On 4/24/2018 7:57 PM, Junio C Hamano wrote:
Ben Peart <peart...@gmail.com> writes:

That said, it makes sense to me to do
this when rename detection is turned off.  In fact, I think you'd
automatically want to set aggressive to true whenever rename detection
is turned off (whether by your merge.renames option or the
-Xno-renames flag).
...

While combining them would work for our specific use scenario (since
we turn both on already along with turning off merge.stat), I really
hesitate to tie these two different flags and code paths together with
a single config setting.

The cases that non-agressive variant leaves unmerged are not
auto-resolved only because marking them as merged will rob the
chance from the rename detection logic to notice which ones are
"new" paths that could be matched with "deleted" ones to turn into
renames.  If rename deteciton is not done, there is no reason to
leave it non aggressive, as "#1 = missing, #2 = something and #3 =
missing" entry (just one example that is not auto-resolved by
non-agressive, but the principle is the same) left unmerged in the
index will get resolved to keep the current entry by the post
processing logic anyway.

In fact, checking git-merge-resolve would tell us that we already
use "aggresive" variant there unconditionally.

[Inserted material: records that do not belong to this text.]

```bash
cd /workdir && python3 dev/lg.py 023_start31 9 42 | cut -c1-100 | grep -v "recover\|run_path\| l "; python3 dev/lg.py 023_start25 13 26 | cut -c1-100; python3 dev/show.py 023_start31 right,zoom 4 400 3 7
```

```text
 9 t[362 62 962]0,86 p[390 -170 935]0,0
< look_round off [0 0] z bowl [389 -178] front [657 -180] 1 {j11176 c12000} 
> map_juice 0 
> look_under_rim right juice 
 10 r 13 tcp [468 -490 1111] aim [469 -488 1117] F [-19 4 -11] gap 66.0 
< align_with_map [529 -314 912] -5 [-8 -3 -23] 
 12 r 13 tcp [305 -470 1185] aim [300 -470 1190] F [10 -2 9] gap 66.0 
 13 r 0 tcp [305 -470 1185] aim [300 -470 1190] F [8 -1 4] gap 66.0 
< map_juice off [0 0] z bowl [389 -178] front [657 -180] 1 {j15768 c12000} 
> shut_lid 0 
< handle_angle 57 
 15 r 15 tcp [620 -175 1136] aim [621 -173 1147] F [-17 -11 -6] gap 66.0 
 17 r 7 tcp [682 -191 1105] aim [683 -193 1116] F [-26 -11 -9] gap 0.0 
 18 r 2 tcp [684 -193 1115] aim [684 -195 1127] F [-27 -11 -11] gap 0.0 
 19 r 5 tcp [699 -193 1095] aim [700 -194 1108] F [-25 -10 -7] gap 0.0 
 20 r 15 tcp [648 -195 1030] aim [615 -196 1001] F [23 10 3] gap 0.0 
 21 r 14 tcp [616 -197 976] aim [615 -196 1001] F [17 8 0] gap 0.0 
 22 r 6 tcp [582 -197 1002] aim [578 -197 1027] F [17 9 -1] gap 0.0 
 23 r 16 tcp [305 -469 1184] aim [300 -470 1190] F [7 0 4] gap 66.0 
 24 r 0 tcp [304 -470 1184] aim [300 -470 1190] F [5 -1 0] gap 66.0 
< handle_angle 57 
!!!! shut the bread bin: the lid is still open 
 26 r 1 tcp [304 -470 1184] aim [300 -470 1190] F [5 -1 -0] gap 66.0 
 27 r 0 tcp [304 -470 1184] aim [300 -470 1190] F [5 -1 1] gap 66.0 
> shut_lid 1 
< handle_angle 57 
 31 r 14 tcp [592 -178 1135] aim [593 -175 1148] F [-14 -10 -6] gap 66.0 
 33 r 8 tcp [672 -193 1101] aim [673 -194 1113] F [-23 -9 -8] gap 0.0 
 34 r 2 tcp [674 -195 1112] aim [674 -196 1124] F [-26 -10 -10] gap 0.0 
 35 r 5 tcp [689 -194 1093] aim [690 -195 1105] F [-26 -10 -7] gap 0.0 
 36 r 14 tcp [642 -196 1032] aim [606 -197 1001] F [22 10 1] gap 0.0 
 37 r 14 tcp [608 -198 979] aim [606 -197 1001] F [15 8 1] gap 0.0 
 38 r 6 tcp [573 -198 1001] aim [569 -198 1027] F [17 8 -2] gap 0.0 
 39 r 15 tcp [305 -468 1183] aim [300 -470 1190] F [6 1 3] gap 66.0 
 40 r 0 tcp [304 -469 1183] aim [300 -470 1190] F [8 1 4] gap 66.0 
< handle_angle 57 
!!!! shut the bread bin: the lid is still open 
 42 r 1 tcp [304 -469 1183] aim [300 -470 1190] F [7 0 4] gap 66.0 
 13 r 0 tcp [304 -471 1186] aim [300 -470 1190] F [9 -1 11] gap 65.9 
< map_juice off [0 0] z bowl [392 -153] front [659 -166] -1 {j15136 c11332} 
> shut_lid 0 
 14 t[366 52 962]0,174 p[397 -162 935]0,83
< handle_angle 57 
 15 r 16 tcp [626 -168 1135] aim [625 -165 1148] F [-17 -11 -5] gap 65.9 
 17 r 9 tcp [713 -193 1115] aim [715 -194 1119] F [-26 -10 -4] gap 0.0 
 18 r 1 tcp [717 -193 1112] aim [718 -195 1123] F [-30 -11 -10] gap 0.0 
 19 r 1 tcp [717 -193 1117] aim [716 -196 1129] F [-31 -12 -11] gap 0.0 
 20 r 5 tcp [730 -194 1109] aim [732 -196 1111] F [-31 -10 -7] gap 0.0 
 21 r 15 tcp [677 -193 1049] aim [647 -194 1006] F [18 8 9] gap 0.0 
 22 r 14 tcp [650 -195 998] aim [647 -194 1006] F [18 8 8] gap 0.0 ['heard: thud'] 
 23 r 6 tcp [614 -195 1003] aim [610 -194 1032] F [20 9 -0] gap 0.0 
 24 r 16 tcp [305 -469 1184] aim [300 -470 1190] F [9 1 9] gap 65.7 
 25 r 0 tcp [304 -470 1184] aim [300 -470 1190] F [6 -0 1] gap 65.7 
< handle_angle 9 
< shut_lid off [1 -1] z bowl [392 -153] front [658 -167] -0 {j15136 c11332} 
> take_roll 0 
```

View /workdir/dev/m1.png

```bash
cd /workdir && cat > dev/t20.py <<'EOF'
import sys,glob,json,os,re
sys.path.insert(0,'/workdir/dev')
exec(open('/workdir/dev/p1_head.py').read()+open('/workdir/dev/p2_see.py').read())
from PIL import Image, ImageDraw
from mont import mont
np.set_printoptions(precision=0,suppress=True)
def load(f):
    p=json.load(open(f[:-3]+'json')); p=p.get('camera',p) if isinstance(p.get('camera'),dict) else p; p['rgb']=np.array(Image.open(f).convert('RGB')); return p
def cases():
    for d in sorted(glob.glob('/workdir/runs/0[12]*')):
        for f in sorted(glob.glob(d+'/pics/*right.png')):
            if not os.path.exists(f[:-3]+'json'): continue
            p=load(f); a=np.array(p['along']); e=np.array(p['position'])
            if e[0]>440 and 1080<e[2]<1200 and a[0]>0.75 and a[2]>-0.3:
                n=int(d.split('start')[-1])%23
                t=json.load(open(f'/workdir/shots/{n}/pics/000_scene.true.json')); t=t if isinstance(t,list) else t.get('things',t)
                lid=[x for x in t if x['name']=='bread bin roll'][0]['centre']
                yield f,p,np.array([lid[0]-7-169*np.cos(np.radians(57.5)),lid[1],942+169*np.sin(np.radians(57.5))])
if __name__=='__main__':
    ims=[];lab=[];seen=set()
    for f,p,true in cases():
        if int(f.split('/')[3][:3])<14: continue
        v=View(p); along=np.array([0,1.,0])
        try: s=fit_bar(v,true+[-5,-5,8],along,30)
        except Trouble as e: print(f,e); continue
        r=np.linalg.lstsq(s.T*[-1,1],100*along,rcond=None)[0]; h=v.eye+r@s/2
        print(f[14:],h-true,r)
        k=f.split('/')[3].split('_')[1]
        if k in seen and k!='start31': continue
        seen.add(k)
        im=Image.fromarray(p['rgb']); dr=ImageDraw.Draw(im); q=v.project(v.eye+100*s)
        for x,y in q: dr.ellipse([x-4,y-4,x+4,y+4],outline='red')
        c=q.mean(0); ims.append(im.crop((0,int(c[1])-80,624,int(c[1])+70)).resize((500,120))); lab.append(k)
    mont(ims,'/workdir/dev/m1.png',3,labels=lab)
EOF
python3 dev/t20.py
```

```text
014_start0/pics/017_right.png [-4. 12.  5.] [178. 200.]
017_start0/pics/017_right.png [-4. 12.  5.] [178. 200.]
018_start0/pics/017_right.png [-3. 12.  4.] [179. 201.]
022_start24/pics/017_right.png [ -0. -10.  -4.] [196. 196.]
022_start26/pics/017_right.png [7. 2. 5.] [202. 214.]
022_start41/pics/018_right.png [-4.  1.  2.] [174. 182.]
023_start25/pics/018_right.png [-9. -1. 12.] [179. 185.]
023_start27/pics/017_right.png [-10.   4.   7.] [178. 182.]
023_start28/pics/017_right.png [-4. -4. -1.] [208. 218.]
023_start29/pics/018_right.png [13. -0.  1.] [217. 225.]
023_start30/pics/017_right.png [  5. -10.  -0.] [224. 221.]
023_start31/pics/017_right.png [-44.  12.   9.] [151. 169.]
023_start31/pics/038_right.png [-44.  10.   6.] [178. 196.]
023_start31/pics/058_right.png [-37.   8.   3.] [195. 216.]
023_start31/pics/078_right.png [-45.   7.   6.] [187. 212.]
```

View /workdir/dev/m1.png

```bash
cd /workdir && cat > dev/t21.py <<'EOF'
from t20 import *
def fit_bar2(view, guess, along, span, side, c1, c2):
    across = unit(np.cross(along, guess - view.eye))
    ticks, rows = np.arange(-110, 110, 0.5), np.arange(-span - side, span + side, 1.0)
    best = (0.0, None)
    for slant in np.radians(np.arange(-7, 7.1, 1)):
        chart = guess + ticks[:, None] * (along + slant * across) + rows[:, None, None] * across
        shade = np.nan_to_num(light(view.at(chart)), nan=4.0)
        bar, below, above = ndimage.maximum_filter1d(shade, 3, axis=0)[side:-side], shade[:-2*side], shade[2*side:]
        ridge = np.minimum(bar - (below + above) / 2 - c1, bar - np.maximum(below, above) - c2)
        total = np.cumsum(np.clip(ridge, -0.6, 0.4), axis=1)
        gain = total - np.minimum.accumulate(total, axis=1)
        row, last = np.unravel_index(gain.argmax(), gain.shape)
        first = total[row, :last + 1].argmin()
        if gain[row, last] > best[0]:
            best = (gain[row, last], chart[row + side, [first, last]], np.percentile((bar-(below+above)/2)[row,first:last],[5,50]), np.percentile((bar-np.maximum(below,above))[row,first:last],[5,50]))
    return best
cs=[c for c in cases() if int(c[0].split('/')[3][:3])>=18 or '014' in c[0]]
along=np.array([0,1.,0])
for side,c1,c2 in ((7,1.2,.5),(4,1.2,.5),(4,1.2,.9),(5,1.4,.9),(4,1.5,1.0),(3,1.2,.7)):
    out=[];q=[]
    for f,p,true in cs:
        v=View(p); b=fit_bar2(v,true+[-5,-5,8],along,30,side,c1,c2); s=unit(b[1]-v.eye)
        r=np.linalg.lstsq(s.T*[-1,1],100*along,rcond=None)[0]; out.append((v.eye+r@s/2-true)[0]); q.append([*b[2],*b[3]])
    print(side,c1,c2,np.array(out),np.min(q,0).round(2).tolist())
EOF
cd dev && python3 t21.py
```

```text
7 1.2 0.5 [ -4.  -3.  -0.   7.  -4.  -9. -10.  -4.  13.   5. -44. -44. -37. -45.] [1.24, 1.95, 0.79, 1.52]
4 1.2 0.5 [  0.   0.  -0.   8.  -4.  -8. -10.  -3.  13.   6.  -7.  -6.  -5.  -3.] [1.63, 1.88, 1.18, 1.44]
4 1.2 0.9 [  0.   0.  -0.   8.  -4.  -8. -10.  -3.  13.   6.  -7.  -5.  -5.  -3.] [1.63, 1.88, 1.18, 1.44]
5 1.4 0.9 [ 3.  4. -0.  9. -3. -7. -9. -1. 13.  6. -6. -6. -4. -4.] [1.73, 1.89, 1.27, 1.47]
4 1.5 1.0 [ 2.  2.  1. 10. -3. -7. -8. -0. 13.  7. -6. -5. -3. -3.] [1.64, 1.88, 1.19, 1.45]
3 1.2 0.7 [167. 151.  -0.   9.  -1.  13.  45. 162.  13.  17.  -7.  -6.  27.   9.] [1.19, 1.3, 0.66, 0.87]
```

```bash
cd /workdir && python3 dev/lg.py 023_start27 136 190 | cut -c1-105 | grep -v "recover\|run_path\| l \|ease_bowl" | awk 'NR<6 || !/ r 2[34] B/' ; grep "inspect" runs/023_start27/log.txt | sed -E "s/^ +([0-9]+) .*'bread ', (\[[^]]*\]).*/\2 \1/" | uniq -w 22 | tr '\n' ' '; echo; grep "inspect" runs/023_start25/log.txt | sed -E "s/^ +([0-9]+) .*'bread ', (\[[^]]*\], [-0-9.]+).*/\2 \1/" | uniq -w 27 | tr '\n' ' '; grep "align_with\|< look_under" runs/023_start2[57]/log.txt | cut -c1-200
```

So, I think Elijah is correct---there is no reason not to enable
this setting when the other one to refuse rename detection is in
effect.


Thank you. I understand this description and it make sense to me. I'm unfamiliar with the merge code so have to rely on you who are the experts for a sanity check.

I will remove the separate merge.aggressive config setting and instead, set the aggressive flag when the renames is turned off (whether by the new merge.renames setting or by the -Xno-renames flag) as Elijah suggests.